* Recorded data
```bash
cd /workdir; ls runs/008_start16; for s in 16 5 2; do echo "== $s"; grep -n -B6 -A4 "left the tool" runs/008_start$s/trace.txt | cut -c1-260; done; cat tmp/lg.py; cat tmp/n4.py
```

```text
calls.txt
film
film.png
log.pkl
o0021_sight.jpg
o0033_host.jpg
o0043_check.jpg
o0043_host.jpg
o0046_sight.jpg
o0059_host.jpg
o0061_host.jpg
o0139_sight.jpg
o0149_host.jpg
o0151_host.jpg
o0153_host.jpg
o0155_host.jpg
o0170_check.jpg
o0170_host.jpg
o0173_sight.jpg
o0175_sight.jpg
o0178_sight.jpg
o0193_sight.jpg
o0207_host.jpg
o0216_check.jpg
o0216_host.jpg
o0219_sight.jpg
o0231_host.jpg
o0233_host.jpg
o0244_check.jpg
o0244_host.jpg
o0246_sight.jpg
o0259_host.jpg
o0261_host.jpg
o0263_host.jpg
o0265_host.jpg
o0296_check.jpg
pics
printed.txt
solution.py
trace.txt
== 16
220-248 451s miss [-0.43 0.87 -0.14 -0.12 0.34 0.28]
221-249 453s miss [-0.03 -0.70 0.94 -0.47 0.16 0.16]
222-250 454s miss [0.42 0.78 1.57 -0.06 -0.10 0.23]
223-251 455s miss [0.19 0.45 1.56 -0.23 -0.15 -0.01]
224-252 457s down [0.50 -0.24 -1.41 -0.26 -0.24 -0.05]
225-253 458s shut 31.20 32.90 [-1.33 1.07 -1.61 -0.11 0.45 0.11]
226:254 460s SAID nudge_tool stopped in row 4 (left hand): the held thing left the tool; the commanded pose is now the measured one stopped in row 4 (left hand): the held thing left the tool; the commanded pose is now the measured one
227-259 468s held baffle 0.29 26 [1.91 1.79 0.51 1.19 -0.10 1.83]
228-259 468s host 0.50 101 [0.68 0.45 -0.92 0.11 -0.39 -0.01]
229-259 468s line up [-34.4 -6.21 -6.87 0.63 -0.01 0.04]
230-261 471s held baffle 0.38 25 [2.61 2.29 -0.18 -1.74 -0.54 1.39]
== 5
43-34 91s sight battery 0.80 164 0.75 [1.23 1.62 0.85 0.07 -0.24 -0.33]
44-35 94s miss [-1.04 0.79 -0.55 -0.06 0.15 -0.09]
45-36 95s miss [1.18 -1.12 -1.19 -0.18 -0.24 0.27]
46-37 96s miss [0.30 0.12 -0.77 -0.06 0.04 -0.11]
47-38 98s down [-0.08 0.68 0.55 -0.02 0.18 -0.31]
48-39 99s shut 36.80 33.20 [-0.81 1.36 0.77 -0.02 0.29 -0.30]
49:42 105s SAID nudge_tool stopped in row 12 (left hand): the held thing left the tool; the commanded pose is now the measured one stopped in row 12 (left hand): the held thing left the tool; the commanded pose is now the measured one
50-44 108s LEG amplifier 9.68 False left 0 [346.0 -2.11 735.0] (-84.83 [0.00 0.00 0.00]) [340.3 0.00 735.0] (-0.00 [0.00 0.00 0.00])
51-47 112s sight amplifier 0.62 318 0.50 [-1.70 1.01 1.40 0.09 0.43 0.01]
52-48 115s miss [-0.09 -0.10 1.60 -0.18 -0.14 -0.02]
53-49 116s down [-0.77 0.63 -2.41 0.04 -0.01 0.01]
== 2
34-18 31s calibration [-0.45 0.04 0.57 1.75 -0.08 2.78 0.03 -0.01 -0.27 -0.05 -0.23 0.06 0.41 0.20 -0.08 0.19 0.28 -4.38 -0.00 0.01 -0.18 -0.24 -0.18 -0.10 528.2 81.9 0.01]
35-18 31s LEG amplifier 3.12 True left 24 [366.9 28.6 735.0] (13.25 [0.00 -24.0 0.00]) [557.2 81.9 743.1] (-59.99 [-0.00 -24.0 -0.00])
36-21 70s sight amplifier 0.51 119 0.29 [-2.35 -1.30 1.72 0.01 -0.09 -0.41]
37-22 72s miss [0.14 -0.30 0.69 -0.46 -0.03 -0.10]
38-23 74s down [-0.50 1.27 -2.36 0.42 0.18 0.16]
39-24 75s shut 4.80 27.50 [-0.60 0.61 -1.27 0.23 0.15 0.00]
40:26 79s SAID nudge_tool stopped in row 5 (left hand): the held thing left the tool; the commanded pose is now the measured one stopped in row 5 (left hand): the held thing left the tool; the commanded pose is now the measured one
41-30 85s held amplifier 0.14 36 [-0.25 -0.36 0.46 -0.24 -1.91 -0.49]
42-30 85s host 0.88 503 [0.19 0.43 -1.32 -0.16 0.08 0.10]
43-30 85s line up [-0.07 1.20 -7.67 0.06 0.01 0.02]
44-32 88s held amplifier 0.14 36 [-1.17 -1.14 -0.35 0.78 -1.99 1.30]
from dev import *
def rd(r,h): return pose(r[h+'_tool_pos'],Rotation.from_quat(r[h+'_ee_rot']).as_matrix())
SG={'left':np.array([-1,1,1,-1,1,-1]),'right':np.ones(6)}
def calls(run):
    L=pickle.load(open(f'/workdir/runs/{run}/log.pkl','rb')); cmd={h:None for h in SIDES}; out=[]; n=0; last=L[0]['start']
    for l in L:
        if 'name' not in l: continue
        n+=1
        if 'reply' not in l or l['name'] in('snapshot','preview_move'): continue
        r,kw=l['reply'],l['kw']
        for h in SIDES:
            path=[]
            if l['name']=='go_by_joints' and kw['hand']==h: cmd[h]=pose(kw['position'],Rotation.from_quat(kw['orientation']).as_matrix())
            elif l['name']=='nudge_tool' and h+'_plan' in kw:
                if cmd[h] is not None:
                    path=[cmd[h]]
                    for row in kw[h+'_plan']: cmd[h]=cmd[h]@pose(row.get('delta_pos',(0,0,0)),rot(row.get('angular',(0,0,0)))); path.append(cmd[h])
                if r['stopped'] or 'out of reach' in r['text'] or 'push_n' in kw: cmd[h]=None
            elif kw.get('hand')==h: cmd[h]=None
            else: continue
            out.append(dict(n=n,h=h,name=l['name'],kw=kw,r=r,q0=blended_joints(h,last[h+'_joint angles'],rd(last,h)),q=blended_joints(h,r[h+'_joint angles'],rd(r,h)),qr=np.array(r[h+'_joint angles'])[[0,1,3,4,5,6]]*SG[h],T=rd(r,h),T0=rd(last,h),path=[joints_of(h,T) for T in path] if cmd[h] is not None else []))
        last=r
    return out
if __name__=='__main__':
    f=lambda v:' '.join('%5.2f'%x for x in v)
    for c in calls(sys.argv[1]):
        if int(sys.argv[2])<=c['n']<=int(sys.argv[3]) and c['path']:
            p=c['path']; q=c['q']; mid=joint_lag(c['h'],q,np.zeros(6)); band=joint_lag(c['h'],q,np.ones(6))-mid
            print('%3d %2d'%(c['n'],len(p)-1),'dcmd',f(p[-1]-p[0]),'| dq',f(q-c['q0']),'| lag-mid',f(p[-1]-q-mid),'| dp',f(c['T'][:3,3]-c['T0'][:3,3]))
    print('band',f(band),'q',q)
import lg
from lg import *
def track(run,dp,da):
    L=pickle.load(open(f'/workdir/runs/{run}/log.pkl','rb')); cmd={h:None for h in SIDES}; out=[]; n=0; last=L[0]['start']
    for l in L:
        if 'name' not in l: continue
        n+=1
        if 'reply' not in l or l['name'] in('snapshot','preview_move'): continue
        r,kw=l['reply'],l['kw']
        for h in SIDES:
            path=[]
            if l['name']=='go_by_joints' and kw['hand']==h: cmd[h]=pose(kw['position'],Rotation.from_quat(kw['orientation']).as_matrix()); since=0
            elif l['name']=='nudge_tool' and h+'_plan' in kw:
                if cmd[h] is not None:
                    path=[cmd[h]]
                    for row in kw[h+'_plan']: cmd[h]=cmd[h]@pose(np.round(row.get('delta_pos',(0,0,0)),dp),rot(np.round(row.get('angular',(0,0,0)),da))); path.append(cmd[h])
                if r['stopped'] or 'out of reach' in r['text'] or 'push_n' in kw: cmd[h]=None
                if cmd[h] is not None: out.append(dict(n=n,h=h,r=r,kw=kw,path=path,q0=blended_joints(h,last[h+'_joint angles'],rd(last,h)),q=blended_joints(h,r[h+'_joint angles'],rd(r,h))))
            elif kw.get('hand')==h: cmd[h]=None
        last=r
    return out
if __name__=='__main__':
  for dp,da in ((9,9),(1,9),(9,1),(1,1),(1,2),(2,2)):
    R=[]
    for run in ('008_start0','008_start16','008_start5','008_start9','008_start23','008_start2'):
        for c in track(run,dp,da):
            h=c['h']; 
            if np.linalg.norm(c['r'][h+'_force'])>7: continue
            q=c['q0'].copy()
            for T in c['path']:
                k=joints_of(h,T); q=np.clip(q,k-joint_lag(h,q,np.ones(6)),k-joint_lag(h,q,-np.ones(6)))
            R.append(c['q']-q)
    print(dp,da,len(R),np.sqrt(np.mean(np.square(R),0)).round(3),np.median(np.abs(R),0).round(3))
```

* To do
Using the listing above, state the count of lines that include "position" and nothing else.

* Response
2